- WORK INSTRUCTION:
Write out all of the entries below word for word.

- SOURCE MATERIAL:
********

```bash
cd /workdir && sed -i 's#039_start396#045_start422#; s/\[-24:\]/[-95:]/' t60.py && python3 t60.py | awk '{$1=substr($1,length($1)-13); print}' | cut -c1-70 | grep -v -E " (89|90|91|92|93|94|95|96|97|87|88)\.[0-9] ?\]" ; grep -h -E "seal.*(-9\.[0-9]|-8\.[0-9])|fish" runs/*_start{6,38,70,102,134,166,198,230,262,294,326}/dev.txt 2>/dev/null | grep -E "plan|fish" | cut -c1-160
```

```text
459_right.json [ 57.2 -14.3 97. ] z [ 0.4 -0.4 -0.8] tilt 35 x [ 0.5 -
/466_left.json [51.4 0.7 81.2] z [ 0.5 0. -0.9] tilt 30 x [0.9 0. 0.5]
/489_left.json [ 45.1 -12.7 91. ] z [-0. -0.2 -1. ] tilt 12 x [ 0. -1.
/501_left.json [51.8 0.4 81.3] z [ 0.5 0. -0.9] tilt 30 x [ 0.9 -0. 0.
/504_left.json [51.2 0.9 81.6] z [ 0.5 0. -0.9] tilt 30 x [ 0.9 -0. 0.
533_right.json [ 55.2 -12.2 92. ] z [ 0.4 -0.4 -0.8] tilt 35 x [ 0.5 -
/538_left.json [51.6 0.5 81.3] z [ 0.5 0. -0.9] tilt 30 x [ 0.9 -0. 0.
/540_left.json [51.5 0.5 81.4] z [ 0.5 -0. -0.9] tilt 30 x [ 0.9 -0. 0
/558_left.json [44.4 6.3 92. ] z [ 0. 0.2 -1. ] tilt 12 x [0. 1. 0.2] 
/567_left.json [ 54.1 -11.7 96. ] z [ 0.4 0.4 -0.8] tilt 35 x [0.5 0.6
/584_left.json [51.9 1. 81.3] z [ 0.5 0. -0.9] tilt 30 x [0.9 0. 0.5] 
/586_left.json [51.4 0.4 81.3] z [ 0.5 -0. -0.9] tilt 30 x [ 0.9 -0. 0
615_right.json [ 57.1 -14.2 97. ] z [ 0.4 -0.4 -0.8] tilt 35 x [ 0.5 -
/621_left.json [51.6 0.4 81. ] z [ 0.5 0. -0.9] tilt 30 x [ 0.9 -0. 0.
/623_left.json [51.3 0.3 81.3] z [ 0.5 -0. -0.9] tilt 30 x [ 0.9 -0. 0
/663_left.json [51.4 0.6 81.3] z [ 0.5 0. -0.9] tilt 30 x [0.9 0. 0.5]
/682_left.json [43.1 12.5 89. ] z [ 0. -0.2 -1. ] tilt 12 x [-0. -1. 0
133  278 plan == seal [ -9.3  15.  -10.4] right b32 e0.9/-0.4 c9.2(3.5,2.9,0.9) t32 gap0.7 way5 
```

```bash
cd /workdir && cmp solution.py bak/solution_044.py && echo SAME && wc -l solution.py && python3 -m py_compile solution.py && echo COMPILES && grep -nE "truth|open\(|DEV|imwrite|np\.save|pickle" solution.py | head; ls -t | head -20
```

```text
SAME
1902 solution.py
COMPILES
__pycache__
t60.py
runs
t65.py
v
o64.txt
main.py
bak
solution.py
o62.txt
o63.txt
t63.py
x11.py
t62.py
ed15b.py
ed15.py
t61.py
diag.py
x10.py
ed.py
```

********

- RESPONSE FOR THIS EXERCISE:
```bash
cd /workdir && sed -i 's#039_start396#045_start422#; s/\[-24:\]/[-95:]/' t60.py && python3 t60.py | awk '{$1=substr($1,length($1)-13); print}' | cut -c1-70 | grep -v -E " (89|90|91|92|93|94|95|96|97|87|88)\.[0-9] ?\]" ; grep -h -E "seal.*(-9\.[0-9]|-8\.[0-9])|fish" runs/*_start{6,38,70,102,134,166,198,230,262,294,326}/dev.txt 2>/dev/null | grep -E "plan|fish" | cut -c1-160
```

```text
459_right.json [ 57.2 -14.3 97. ] z [ 0.4 -0.4 -0.8] tilt 35 x [ 0.5 -
/466_left.json [51.4 0.7 81.2] z [ 0.5 0. -0.9] tilt 30 x [0.9 0. 0.5]
/489_left.json [ 45.1 -12.7 91. ] z [-0. -0.2 -1. ] tilt 12 x [ 0. -1.
/501_left.json [51.8 0.4 81.3] z [ 0.5 0. -0.9] tilt 30 x [ 0.9 -0. 0.
/504_left.json [51.2 0.9 81.6] z [ 0.5 0. -0.9] tilt 30 x [ 0.9 -0. 0.
533_right.json [ 55.2 -12.2 92. ] z [ 0.4 -0.4 -0.8] tilt 35 x [ 0.5 -
/538_left.json [51.6 0.5 81.3] z [ 0.5 0. -0.9] tilt 30 x [ 0.9 -0. 0.
/540_left.json [51.5 0.5 81.4] z [ 0.5 -0. -0.9] tilt 30 x [ 0.9 -0. 0
/558_left.json [44.4 6.3 92. ] z [ 0. 0.2 -1. ] tilt 12 x [0. 1. 0.2] 
/567_left.json [ 54.1 -11.7 96. ] z [ 0.4 0.4 -0.8] tilt 35 x [0.5 0.6
/584_left.json [51.9 1. 81.3] z [ 0.5 0. -0.9] tilt 30 x [0.9 0. 0.5] 
/586_left.json [51.4 0.4 81.3] z [ 0.5 -0. -0.9] tilt 30 x [ 0.9 -0. 0
615_right.json [ 57.1 -14.2 97. ] z [ 0.4 -0.4 -0.8] tilt 35 x [ 0.5 -
/621_left.json [51.6 0.4 81. ] z [ 0.5 0. -0.9] tilt 30 x [ 0.9 -0. 0.
/623_left.json [51.3 0.3 81.3] z [ 0.5 -0. -0.9] tilt 30 x [ 0.9 -0. 0
/663_left.json [51.4 0.6 81.3] z [ 0.5 0. -0.9] tilt 30 x [0.9 0. 0.5]
/682_left.json [43.1 12.5 89. ] z [ 0. -0.2 -1. ] tilt 12 x [-0. -1. 0
133  278 plan == seal [ -9.3  15.  -10.4] right b32 e0.9/-0.4 c9.2(3.5,2.9,0.9) t32 gap0.7 way5 
```

```bash
cd /workdir && cmp solution.py bak/solution_044.py && echo SAME && wc -l solution.py && python3 -m py_compile solution.py && echo COMPILES && grep -nE "truth|open\(|DEV|imwrite|np\.save|pickle" solution.py | head; ls -t | head -20
```

```text
SAME
1902 solution.py
COMPILES
__pycache__
t60.py
runs
t65.py
v
o64.txt
main.py
bak
solution.py
o62.txt
o63.txt
t63.py
x11.py
t62.py
ed15b.py
ed15.py
t61.py
diag.py
x10.py
ed.py
```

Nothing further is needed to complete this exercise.